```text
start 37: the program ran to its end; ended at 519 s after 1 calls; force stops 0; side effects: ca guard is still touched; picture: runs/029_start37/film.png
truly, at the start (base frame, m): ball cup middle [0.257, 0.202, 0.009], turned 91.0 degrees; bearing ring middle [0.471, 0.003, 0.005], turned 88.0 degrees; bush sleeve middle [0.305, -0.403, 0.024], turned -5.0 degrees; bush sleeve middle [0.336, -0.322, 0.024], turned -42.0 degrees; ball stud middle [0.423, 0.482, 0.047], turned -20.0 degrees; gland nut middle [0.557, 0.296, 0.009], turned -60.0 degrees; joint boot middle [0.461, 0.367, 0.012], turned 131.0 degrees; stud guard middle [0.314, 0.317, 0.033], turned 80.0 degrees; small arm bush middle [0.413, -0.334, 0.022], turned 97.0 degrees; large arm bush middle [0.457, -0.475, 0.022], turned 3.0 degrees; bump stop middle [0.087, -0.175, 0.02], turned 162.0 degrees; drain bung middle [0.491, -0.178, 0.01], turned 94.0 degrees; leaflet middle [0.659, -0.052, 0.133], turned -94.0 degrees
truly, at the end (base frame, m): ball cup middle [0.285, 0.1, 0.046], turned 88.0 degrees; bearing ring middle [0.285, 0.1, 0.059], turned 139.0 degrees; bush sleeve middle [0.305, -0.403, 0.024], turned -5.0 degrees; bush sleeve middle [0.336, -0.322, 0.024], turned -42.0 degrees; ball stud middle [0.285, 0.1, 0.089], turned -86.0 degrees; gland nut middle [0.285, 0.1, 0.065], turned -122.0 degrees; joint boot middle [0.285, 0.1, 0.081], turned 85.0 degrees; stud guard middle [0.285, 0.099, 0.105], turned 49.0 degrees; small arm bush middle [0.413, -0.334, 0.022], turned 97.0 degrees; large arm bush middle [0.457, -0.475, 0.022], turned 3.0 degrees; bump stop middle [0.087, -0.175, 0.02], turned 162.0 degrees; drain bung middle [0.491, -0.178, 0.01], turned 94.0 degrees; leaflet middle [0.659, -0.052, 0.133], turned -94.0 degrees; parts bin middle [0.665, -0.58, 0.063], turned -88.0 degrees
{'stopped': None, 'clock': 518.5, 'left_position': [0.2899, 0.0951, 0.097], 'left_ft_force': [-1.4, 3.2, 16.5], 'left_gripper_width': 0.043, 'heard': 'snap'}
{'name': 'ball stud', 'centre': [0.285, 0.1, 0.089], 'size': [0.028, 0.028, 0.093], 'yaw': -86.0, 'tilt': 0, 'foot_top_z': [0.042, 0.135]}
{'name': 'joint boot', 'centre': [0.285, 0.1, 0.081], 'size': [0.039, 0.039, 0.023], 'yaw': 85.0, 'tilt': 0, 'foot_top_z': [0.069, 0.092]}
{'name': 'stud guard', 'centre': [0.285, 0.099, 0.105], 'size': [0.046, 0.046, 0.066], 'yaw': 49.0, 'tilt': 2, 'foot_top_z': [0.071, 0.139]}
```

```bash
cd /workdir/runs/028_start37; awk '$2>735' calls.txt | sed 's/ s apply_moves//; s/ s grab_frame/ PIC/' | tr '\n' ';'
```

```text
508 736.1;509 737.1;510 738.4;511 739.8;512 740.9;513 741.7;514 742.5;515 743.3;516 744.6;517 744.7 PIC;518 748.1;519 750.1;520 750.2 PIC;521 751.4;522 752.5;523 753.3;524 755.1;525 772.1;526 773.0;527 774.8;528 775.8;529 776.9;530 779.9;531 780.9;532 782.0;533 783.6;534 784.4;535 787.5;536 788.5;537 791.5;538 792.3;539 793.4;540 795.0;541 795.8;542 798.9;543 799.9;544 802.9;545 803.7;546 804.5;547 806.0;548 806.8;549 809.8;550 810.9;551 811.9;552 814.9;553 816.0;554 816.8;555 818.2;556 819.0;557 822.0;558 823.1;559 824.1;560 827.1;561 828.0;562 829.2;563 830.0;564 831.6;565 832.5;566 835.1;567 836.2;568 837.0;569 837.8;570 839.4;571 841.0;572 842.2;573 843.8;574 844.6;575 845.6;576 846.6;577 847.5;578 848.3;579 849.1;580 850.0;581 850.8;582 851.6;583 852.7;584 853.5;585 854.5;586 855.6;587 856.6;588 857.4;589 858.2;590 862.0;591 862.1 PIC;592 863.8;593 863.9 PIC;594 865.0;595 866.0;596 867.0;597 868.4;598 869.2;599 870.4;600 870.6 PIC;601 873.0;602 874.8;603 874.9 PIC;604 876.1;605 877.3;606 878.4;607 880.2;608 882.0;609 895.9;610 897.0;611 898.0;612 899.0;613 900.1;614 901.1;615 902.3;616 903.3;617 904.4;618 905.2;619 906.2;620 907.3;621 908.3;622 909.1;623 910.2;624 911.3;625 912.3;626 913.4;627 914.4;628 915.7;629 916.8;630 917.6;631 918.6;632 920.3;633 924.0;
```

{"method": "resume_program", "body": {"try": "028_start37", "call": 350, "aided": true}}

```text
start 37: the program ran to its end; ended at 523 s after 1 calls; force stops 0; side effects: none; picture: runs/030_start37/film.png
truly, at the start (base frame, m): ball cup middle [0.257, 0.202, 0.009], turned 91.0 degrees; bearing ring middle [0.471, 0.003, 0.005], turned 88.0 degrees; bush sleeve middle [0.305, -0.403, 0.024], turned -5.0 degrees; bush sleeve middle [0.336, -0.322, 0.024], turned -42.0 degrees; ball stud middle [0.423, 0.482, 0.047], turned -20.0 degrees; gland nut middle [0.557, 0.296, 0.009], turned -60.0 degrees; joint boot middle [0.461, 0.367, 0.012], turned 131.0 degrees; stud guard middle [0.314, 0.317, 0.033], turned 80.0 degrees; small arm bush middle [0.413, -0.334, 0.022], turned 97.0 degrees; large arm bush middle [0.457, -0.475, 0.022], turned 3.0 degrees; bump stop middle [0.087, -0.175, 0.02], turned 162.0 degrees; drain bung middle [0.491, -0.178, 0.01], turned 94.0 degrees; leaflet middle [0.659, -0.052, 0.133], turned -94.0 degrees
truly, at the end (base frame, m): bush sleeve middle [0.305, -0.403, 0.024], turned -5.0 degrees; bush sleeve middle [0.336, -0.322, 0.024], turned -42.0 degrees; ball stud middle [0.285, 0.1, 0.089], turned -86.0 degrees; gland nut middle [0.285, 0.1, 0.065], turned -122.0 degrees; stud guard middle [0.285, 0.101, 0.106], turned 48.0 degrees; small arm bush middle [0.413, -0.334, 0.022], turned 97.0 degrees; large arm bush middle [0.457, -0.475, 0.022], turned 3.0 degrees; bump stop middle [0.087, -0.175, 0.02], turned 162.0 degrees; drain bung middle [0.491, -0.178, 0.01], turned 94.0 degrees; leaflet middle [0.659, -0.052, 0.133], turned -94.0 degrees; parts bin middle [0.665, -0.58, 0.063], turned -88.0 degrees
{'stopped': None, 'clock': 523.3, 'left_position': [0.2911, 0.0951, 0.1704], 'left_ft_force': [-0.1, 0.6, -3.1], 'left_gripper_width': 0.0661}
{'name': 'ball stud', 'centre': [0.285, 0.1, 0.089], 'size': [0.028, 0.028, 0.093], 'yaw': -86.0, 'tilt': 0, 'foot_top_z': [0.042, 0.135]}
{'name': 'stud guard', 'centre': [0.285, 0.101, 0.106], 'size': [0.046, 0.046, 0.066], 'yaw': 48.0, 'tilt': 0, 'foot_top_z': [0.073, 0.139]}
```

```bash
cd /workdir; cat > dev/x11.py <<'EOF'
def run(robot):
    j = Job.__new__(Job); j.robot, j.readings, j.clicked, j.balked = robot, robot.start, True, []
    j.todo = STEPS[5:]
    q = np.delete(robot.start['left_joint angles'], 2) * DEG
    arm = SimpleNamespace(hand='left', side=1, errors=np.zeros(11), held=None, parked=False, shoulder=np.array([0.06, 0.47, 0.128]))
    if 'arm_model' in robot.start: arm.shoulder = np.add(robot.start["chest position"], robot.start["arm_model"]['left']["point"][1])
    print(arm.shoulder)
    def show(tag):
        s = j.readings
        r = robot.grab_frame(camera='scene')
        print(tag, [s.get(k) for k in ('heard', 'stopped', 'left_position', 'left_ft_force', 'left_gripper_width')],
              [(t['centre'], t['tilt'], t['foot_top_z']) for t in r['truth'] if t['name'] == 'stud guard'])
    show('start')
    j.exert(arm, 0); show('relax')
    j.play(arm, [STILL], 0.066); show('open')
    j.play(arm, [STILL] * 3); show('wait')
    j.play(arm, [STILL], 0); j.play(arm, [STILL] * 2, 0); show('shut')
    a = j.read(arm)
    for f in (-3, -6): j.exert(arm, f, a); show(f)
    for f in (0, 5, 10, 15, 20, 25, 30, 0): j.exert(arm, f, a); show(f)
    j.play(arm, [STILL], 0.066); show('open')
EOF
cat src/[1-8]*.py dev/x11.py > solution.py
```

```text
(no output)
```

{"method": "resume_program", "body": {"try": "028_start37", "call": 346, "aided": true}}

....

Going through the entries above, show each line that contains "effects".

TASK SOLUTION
start 37: the program ran to its end; ended at 519 s after 1 calls; force stops 0; side effects: ca guard is still touched; picture: runs/029_start37/film.png
start 37: the program ran to its end; ended at 523 s after 1 calls; force stops 0; side effects: none; picture: runs/030_start37/film.png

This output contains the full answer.